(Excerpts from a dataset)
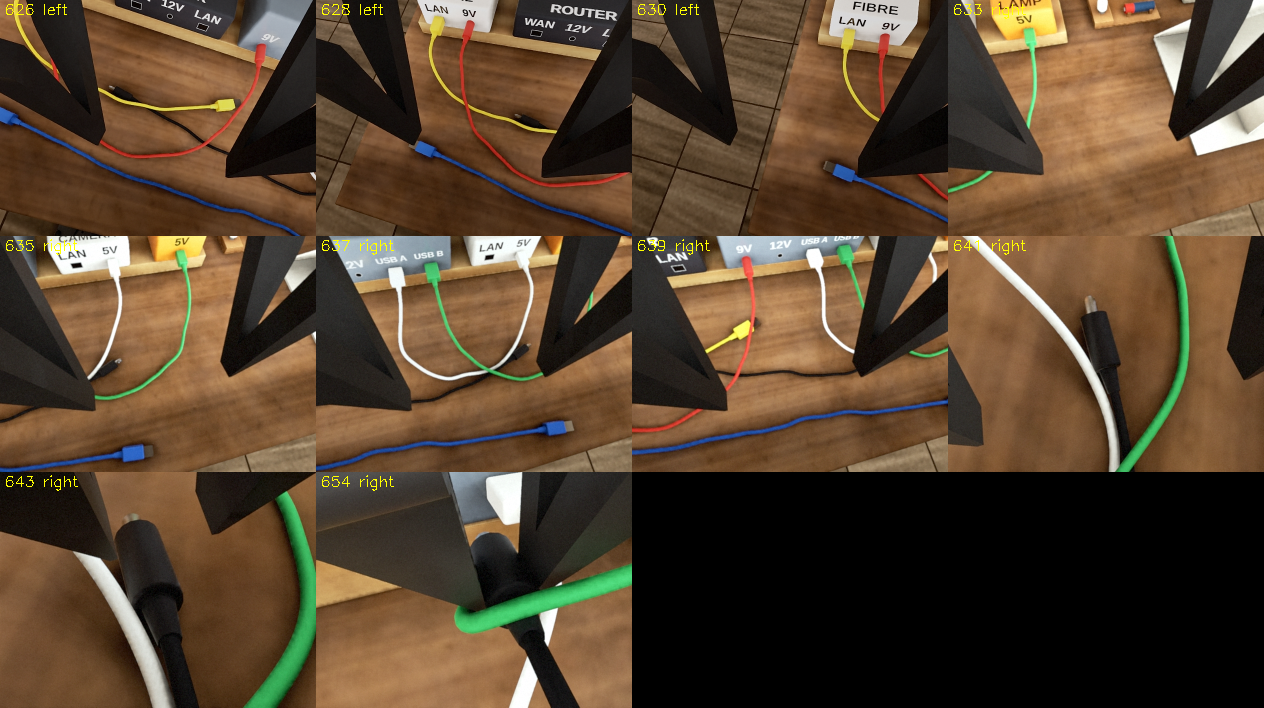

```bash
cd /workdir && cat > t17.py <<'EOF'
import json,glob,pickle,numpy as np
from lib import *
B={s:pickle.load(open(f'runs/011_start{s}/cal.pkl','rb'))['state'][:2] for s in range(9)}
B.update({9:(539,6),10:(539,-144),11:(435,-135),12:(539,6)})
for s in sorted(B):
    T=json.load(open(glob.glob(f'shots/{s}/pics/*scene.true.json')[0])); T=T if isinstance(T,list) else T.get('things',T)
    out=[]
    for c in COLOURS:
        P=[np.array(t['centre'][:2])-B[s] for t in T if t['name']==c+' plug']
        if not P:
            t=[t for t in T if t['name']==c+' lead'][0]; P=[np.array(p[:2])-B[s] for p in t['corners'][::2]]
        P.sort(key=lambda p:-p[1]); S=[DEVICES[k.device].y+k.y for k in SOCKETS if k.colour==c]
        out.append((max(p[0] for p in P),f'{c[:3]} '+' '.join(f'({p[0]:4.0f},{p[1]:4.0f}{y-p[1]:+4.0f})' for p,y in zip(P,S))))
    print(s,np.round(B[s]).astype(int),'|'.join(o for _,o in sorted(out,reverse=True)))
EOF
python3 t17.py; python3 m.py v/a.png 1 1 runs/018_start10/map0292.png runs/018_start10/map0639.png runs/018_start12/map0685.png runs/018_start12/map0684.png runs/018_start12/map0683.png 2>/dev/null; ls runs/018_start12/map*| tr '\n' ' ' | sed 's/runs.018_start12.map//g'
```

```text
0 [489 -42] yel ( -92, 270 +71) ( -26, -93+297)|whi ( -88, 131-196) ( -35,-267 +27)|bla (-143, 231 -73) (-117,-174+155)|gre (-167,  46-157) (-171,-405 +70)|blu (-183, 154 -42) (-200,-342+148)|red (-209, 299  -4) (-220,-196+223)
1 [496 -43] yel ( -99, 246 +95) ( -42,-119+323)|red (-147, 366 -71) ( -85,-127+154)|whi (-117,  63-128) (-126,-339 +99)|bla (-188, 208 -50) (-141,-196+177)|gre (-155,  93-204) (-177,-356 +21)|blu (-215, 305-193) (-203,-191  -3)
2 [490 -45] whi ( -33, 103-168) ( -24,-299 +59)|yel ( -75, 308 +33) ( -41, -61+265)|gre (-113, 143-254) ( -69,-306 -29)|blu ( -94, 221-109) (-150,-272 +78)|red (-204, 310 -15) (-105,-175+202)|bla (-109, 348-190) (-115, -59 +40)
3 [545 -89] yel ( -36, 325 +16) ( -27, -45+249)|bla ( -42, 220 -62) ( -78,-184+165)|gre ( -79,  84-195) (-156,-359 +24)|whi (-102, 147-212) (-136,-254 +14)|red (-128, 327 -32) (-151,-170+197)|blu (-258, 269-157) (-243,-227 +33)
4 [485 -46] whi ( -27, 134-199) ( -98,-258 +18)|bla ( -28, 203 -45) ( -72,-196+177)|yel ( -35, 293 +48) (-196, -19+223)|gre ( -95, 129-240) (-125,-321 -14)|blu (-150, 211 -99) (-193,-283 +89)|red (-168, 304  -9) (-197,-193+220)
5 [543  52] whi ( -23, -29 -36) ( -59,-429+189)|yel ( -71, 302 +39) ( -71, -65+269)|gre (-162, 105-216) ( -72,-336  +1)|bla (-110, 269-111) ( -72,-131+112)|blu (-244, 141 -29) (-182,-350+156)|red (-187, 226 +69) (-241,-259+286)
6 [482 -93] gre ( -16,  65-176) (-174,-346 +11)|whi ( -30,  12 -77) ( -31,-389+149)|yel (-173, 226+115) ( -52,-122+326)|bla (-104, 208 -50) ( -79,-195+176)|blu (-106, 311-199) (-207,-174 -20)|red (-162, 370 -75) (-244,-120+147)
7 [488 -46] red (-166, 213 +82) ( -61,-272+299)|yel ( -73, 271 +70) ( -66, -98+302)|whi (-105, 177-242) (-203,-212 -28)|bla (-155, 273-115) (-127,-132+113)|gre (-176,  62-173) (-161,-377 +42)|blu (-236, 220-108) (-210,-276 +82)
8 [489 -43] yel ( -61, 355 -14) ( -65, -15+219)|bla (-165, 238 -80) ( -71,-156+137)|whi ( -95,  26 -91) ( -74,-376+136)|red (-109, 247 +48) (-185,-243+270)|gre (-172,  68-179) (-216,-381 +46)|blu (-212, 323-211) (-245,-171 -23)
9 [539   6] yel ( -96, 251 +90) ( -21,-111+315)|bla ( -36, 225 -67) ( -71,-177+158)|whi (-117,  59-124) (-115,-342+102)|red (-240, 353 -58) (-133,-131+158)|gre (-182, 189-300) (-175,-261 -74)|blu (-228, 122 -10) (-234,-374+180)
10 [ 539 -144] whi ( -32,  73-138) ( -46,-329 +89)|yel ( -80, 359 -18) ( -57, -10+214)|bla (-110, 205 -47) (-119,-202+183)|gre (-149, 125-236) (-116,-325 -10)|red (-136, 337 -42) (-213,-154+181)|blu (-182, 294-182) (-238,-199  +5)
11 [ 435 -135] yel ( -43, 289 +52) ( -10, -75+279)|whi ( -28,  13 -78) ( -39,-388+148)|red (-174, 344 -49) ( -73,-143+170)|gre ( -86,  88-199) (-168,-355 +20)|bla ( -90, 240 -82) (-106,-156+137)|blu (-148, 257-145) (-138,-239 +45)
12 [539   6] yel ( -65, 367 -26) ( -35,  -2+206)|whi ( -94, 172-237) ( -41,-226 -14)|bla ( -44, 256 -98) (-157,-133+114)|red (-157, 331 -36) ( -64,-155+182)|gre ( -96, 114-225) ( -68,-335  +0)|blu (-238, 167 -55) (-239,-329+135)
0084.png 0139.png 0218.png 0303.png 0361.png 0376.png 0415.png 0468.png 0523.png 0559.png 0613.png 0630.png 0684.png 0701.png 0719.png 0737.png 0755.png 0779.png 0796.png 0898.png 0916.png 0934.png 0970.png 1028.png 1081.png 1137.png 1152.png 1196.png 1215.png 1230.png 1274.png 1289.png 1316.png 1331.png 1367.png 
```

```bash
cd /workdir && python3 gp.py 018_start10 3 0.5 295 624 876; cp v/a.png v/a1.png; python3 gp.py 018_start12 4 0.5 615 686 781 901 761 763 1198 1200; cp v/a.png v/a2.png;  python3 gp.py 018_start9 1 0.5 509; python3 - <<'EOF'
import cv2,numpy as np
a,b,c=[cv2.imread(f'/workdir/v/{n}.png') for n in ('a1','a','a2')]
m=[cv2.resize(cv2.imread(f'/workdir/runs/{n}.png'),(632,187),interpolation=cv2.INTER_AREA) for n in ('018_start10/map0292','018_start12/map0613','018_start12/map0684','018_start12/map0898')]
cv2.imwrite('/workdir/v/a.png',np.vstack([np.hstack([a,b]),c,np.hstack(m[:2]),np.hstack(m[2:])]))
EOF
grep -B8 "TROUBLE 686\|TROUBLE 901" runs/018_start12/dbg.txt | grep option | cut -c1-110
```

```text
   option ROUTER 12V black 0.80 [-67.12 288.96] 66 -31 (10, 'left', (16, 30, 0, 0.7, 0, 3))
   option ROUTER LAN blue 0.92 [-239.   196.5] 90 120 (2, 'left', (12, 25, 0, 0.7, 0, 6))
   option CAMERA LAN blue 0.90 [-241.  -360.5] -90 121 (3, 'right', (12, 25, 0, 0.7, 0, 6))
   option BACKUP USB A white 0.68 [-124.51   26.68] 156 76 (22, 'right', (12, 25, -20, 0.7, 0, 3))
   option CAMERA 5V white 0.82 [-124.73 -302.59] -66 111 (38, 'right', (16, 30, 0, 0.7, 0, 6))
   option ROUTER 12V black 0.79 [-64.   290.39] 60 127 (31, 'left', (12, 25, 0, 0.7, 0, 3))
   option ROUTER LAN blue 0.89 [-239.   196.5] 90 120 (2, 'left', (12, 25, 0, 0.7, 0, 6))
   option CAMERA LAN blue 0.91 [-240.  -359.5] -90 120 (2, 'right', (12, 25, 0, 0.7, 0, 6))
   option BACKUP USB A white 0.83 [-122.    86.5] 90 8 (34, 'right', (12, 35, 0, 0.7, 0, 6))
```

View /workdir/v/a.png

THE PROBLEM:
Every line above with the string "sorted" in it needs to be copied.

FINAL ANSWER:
for s in sorted(B):
    print(s,np.round(B[s]).astype(int),'|'.join(o for _,o in sorted(out,reverse=True)))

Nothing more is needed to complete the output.